E «Si dimentica forse una donna del suo bambino, così da non commuoversi per il figlio delle sue viscere? Anche se costoro si dimenticassero, io invece non ti dimenticherò mai» (prima lettura). L’amore materno al suo massimo grado lascia intuire l’intensità appassionata e fedele dell’amore di Dio per ciascuno di noi. Le donne madri hanno così il dono di poter sperimentare in modo fortissimo questa qualità dell’amore divino: madre lo si è per sempre.
L’arte contribuisce a dar forma a questa intuizione. Il pittore olandese Rembrandt ne Il ritorno del figliol prodigo dipinge l’affettuoso abbraccio del padre al figlio minore di ritorno dopo l’allontanamento. Le mani del padre non appaiono uguali: la mano destra, aggraziata, sembra una mano femminile a differenza dell’altra, più maschile. È l’immagine dell’amore di Dio Padre, di un amore che però ha anche tratti materni.

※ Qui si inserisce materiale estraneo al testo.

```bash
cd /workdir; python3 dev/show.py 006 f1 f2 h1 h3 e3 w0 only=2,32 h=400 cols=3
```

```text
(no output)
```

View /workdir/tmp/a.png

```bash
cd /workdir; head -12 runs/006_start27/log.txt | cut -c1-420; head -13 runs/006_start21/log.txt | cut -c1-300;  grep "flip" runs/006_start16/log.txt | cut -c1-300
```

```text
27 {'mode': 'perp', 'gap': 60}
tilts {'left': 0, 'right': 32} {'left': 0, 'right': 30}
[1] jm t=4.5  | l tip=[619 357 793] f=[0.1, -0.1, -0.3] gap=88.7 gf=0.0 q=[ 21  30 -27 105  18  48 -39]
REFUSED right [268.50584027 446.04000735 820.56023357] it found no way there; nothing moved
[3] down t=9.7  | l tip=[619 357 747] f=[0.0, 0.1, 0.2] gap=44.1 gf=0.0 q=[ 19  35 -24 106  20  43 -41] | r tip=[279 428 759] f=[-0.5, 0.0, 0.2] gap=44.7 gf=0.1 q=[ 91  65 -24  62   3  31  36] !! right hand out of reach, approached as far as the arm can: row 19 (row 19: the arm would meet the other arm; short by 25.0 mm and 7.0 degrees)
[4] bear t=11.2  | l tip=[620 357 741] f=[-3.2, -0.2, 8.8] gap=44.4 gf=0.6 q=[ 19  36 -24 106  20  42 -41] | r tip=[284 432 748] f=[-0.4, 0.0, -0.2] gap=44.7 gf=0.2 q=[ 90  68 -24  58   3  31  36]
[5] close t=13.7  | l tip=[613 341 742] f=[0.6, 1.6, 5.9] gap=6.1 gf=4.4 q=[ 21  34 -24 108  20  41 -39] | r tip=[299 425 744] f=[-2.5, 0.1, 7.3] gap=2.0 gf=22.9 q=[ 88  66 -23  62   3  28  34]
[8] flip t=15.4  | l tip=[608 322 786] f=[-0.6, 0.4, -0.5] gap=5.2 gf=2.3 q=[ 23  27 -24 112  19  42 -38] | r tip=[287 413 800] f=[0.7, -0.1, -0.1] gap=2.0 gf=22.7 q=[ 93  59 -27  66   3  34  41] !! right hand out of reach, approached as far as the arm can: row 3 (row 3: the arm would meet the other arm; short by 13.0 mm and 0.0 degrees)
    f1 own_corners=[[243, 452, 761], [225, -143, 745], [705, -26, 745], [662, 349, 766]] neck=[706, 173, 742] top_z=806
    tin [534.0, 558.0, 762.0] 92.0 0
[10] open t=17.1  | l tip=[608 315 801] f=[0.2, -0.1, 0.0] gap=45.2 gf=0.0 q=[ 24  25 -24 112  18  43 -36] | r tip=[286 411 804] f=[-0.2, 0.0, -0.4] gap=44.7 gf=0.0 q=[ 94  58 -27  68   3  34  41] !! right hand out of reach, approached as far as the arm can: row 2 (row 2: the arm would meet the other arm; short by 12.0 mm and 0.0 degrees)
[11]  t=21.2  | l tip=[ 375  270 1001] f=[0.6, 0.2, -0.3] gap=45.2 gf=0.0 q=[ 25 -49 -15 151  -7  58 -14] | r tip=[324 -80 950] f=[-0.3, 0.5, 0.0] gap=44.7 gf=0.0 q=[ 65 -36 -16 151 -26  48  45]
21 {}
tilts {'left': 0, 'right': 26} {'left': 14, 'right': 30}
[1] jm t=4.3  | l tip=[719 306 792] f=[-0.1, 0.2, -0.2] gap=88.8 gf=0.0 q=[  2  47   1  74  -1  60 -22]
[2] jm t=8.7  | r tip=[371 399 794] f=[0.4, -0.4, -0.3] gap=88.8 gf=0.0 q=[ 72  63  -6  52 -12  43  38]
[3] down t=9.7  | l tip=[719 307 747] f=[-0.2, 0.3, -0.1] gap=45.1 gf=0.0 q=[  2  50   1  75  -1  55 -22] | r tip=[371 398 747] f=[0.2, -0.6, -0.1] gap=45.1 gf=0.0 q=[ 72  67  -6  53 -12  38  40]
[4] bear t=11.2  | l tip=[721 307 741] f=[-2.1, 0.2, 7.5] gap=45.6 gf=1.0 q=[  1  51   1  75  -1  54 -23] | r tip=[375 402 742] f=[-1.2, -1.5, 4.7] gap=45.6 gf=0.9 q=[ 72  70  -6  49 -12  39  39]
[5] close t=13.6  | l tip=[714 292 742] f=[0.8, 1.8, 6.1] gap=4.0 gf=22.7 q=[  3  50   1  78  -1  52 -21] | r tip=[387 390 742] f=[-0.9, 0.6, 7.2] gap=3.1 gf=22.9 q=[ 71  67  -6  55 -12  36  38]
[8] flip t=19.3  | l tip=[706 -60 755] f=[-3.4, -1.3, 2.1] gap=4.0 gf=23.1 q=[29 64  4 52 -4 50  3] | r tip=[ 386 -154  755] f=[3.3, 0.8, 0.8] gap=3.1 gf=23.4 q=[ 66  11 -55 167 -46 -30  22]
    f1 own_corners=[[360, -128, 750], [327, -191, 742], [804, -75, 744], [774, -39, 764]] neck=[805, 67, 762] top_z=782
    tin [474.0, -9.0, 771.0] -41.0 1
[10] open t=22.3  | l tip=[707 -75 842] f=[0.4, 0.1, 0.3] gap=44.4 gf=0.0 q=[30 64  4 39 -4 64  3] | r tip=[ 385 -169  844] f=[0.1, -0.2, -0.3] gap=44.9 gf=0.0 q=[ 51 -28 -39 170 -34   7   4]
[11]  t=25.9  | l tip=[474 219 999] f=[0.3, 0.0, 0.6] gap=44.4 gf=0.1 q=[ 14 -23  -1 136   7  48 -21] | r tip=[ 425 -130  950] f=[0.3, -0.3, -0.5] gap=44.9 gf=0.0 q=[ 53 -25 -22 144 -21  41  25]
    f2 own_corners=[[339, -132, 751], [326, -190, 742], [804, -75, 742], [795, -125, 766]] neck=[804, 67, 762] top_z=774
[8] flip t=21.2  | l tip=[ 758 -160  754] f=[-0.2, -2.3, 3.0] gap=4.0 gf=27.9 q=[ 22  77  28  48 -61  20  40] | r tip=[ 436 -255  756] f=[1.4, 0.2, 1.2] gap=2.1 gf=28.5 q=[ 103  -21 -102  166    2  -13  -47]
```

«Giovanni Evangelista ci parla di “seno del Padre”, tutta la bibbia ne evoca le “viscere di misericordia”, rahamim, in senso uterino: questo Padre abbonda di matrici; generante, Egli “sente” i figli come una madre “sente” i suoi, con tutto l’essere, con tutta la carne, con le viscere. E tuttavia: Padre» (Olivier Clement).